I’m reaching. I know that. Lander’s motivations for perjury shouldn’t matter to the law, and they sure as hell shouldn’t matter to me.
But he had been young—admittedly not much younger than I am now, but the rich age slower than the rest of us. A pampered lifestyle encourages immaturity. So maybe he was scared. When you’re scared you do stupid things.
I’m making excuses for him.
I think about seeing him with Sean White back when I was still a teenager. I think about his current relationship with his father. Hate him or love him, Lander still works for his dad. That is Lander’s choice.
But perhaps there’s a reason for that too.
“Has there ever been a time when things were better between you and Travis?”
“Oh, there was a short period when he seemed to soften up a bit. When I was an undergrad and he was nearing thirty. He had met some woman, I didn’t like her much, but she seemed to be able to reach him in a way that the rest of us never could.”
“What happened to her?”
Lander shrugs. “I’m not entirely clear on that. All of a sudden it was just over. And then in a year or so he announced his engagement to Jessica, and shortly thereafter the other woman’s wedding announceme
nt popped up in the New York Times. She ended up marrying some millionaire philanthropist. His family isn’t as rich as ours, but they have fewer enemies.”
I smile. My guess is that most political dictators have fewer enemies than the Gables.

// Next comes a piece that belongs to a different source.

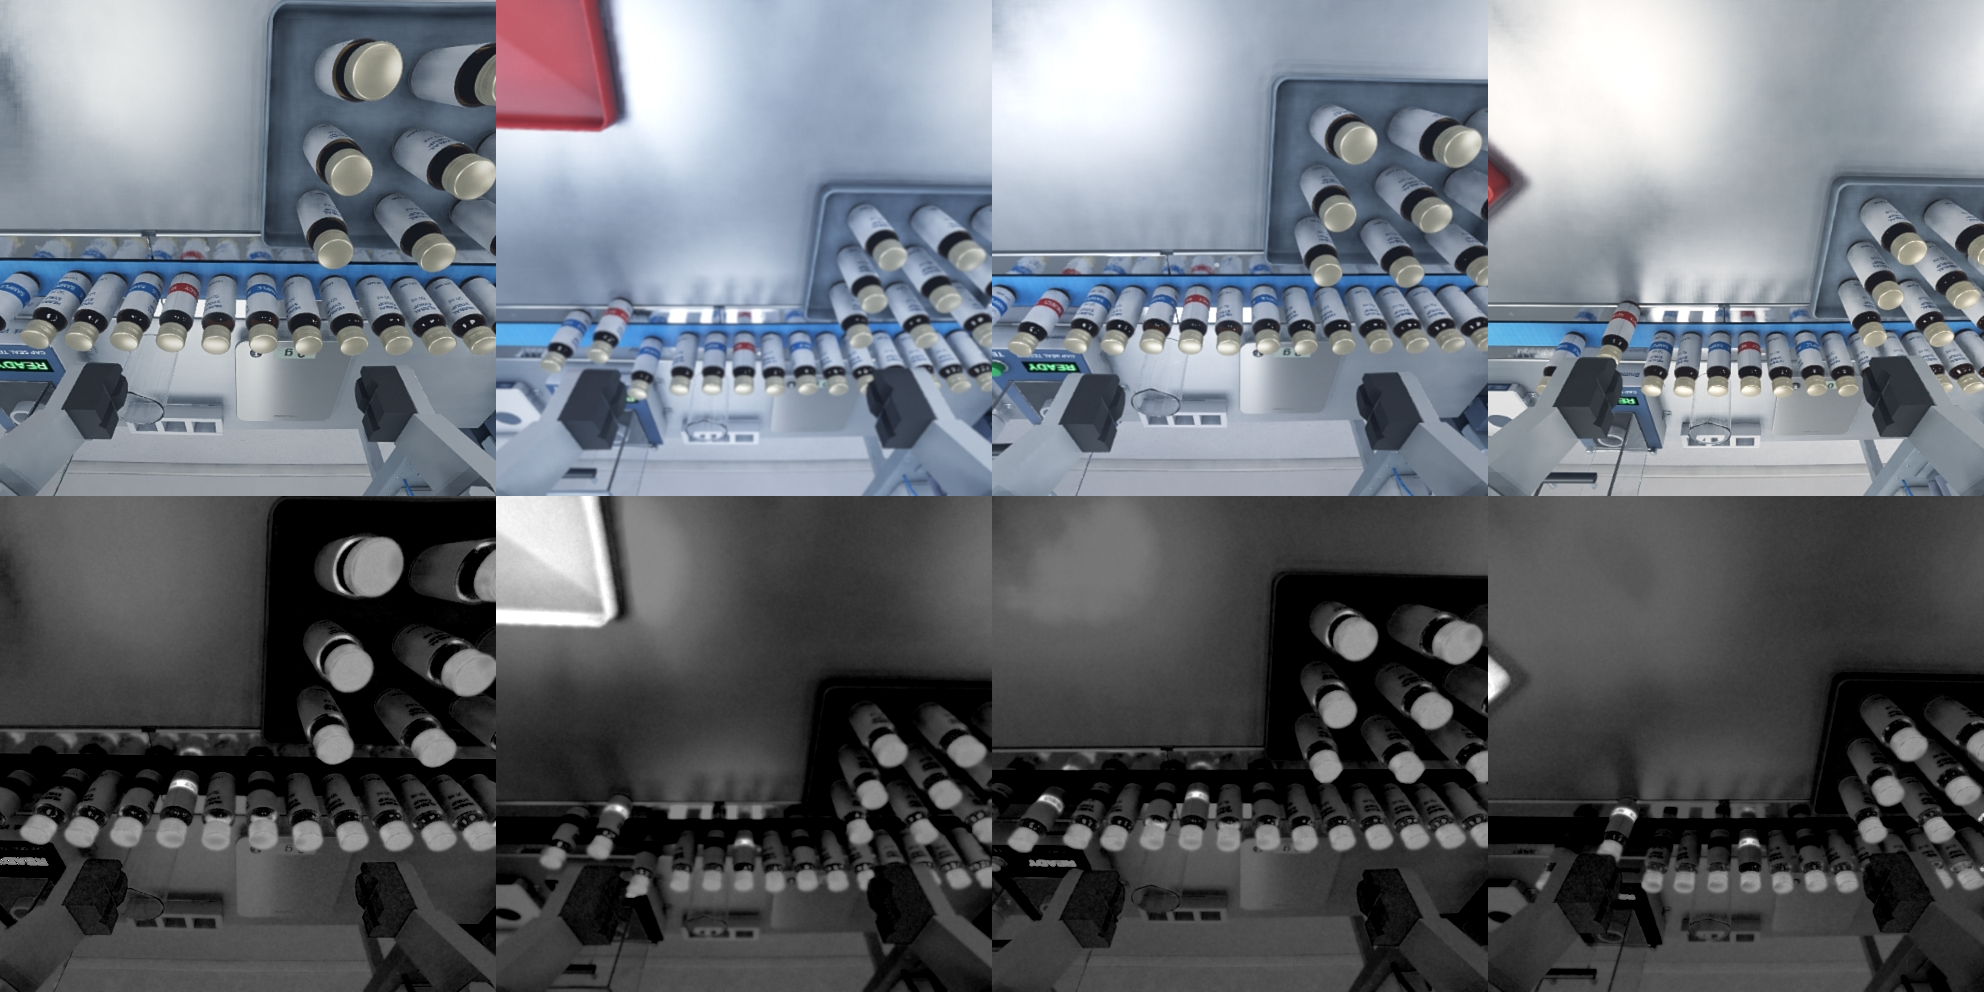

But then, dictators are probably more aware of their vulnerability to those enemies too. Gables seem to think that the only people capable of hurting them are other Gables.
“I’ve told you a lot about my history,” Lander continues. “May I ask about yours?”
“No, not tonight,” I say quietly.
My audacity startles us both and together we laugh.
“I know I’m being unfair,” I continue, “but I just don’t have the energy to comb through my history.”
“Is there something I can do for you? Is there something you need?”
I nod, and then I do something that surprises even me. I reach over and take his free hand in mine. I’ve been underneath Lander, had him inside me. I know what it’s like to have him caress my skin. I know what he tastes like. But other than a fleeting, thoughtless moment in the bedroom, this is the first time I’ve ever held his hand.
His eyes spark with something warm and he pulls me to him so I’m tucked into the crook of his arm.
And that’s when the shaking stops.
We sit there, just like that, silently looking out at the city, until eventually I feel sleep pulling at me and I close my eyes, slipping into unconsciousness while I hold his hand.
chapter three
Hours later I wake up. We’re still both on the couch, his right arm still wrapped around me as his body leans to the left, his head lolled to the side. The sky has an orange glow and its color penetrates the room, making everything look a little bit magical. The rhythm of Lander’s breathing is slow and sweet.
Everything about this moment feels blessed.
Gently I put my hand on his chest, feel the methodical and determined beat of his heart. His eyes open and he takes in the room and our place in it before turning to me. When he presses his lips against mine the sensation is gentle and filled with more adoration than lust.